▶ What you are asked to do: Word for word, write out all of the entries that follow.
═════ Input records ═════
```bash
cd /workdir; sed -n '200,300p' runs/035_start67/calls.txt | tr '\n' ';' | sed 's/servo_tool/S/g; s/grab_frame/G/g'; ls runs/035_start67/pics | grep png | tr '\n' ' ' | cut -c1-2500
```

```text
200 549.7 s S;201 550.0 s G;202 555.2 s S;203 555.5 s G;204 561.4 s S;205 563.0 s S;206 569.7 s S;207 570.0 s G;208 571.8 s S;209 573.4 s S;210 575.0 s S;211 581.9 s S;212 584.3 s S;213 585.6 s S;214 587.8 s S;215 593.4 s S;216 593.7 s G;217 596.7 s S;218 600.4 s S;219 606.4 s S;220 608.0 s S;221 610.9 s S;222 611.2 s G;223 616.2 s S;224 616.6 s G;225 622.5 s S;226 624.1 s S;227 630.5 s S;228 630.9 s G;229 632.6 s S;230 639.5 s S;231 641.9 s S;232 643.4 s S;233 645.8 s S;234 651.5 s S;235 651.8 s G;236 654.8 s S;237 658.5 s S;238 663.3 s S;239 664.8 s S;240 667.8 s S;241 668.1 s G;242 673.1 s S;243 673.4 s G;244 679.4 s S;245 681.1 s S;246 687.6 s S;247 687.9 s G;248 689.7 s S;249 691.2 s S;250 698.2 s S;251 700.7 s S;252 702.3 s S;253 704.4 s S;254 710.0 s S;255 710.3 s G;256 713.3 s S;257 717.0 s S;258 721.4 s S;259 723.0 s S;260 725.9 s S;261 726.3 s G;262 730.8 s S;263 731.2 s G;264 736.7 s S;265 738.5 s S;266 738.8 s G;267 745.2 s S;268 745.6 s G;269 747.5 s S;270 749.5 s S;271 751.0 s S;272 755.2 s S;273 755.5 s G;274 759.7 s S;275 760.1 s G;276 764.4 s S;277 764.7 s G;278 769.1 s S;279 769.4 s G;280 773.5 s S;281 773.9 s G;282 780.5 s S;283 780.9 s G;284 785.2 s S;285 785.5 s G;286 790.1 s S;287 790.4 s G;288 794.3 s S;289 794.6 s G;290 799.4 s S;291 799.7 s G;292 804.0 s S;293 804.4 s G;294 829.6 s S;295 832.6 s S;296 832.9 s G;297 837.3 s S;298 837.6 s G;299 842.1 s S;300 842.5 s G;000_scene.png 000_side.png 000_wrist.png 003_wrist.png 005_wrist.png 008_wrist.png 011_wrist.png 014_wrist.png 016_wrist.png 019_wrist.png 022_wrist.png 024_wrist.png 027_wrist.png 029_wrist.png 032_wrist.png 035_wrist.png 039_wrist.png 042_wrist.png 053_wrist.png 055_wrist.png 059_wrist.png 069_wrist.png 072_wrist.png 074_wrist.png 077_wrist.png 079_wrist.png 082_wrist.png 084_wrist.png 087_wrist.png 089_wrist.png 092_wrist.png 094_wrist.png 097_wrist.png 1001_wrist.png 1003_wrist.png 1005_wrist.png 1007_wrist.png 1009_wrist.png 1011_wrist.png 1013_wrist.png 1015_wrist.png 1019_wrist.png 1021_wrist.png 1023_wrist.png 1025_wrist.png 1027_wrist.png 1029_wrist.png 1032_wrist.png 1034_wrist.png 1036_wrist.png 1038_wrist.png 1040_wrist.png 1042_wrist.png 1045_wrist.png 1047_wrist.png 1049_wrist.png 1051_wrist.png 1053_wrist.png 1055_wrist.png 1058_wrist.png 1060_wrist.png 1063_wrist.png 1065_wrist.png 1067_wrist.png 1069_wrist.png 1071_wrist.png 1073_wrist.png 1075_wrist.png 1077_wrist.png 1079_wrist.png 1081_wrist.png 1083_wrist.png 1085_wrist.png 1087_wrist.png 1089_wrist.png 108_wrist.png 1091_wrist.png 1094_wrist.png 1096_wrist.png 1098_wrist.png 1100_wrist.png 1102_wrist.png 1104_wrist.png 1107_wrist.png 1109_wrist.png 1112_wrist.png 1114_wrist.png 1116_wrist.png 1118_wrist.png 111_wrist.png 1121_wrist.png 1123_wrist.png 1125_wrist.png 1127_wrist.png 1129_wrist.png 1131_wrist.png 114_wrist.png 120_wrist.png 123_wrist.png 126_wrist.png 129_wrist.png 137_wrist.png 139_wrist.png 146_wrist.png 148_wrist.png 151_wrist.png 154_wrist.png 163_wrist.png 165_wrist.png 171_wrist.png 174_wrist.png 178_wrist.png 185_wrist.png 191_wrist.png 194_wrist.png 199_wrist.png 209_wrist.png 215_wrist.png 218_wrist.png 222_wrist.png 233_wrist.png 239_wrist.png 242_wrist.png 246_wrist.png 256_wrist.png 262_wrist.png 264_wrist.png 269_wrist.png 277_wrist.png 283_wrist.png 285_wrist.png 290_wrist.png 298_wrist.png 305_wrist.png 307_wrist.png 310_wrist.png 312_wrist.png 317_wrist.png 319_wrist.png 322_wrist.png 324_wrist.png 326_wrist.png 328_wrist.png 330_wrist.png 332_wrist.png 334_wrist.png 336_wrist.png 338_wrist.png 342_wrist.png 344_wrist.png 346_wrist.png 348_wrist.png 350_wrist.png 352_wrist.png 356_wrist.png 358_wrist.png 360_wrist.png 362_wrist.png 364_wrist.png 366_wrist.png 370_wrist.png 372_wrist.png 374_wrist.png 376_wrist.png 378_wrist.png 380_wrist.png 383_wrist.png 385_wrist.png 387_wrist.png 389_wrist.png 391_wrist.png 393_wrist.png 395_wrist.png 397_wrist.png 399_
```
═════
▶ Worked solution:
```bash
cd /workdir; sed -n '200,300p' runs/035_start67/calls.txt | tr '\n' ';' | sed 's/servo_tool/S/g; s/grab_frame/G/g'; ls runs/035_start67/pics | grep png | tr '\n' ' ' | cut -c1-2500
```

```text
200 549.7 s S;201 550.0 s G;202 555.2 s S;203 555.5 s G;204 561.4 s S;205 563.0 s S;206 569.7 s S;207 570.0 s G;208 571.8 s S;209 573.4 s S;210 575.0 s S;211 581.9 s S;212 584.3 s S;213 585.6 s S;214 587.8 s S;215 593.4 s S;216 593.7 s G;217 596.7 s S;218 600.4 s S;219 606.4 s S;220 608.0 s S;221 610.9 s S;222 611.2 s G;223 616.2 s S;224 616.6 s G;225 622.5 s S;226 624.1 s S;227 630.5 s S;228 630.9 s G;229 632.6 s S;230 639.5 s S;231 641.9 s S;232 643.4 s S;233 645.8 s S;234 651.5 s S;235 651.8 s G;236 654.8 s S;237 658.5 s S;238 663.3 s S;239 664.8 s S;240 667.8 s S;241 668.1 s G;242 673.1 s S;243 673.4 s G;244 679.4 s S;245 681.1 s S;246 687.6 s S;247 687.9 s G;248 689.7 s S;249 691.2 s S;250 698.2 s S;251 700.7 s S;252 702.3 s S;253 704.4 s S;254 710.0 s S;255 710.3 s G;256 713.3 s S;257 717.0 s S;258 721.4 s S;259 723.0 s S;260 725.9 s S;261 726.3 s G;262 730.8 s S;263 731.2 s G;264 736.7 s S;265 738.5 s S;266 738.8 s G;267 745.2 s S;268 745.6 s G;269 747.5 s S;270 749.5 s S;271 751.0 s S;272 755.2 s S;273 755.5 s G;274 759.7 s S;275 760.1 s G;276 764.4 s S;277 764.7 s G;278 769.1 s S;279 769.4 s G;280 773.5 s S;281 773.9 s G;282 780.5 s S;283 780.9 s G;284 785.2 s S;285 785.5 s G;286 790.1 s S;287 790.4 s G;288 794.3 s S;289 794.6 s G;290 799.4 s S;291 799.7 s G;292 804.0 s S;293 804.4 s G;294 829.6 s S;295 832.6 s S;296 832.9 s G;297 837.3 s S;298 837.6 s G;299 842.1 s S;300 842.5 s G;000_scene.png 000_side.png 000_wrist.png 003_wrist.png 005_wrist.png 008_wrist.png 011_wrist.png 014_wrist.png 016_wrist.png 019_wrist.png 022_wrist.png 024_wrist.png 027_wrist.png 029_wrist.png 032_wrist.png 035_wrist.png 039_wrist.png 042_wrist.png 053_wrist.png 055_wrist.png 059_wrist.png 069_wrist.png 072_wrist.png 074_wrist.png 077_wrist.png 079_wrist.png 082_wrist.png 084_wrist.png 087_wrist.png 089_wrist.png 092_wrist.png 094_wrist.png 097_wrist.png 1001_wrist.png 1003_wrist.png 1005_wrist.png 1007_wrist.png 1009_wrist.png 1011_wrist.png 1013_wrist.png 1015_wrist.png 1019_wrist.png 1021_wrist.png 1023_wrist.png 1025_wrist.png 1027_wrist.png 1029_wrist.png 1032_wrist.png 1034_wrist.png 1036_wrist.png 1038_wrist.png 1040_wrist.png 1042_wrist.png 1045_wrist.png 1047_wrist.png 1049_wrist.png 1051_wrist.png 1053_wrist.png 1055_wrist.png 1058_wrist.png 1060_wrist.png 1063_wrist.png 1065_wrist.png 1067_wrist.png 1069_wrist.png 1071_wrist.png 1073_wrist.png 1075_wrist.png 1077_wrist.png 1079_wrist.png 1081_wrist.png 1083_wrist.png 1085_wrist.png 1087_wrist.png 1089_wrist.png 108_wrist.png 1091_wrist.png 1094_wrist.png 1096_wrist.png 1098_wrist.png 1100_wrist.png 1102_wrist.png 1104_wrist.png 1107_wrist.png 1109_wrist.png 1112_wrist.png 1114_wrist.png 1116_wrist.png 1118_wrist.png 111_wrist.png 1121_wrist.png 1123_wrist.png 1125_wrist.png 1127_wrist.png 1129_wrist.png 1131_wrist.png 114_wrist.png 120_wrist.png 123_wrist.png 126_wrist.png 129_wrist.png 137_wrist.png 139_wrist.png 146_wrist.png 148_wrist.png 151_wrist.png 154_wrist.png 163_wrist.png 165_wrist.png 171_wrist.png 174_wrist.png 178_wrist.png 185_wrist.png 191_wrist.png 194_wrist.png 199_wrist.png 209_wrist.png 215_wrist.png 218_wrist.png 222_wrist.png 233_wrist.png 239_wrist.png 242_wrist.png 246_wrist.png 256_wrist.png 262_wrist.png 264_wrist.png 269_wrist.png 277_wrist.png 283_wrist.png 285_wrist.png 290_wrist.png 298_wrist.png 305_wrist.png 307_wrist.png 310_wrist.png 312_wrist.png 317_wrist.png 319_wrist.png 322_wrist.png 324_wrist.png 326_wrist.png 328_wrist.png 330_wrist.png 332_wrist.png 334_wrist.png 336_wrist.png 338_wrist.png 342_wrist.png 344_wrist.png 346_wrist.png 348_wrist.png 350_wrist.png 352_wrist.png 356_wrist.png 358_wrist.png 360_wrist.png 362_wrist.png 364_wrist.png 366_wrist.png 370_wrist.png 372_wrist.png 374_wrist.png 376_wrist.png 378_wrist.png 380_wrist.png 383_wrist.png 385_wrist.png 387_wrist.png 389_wrist.png 391_wrist.png 393_wrist.png 395_wrist.png 397_wrist.png 399_
```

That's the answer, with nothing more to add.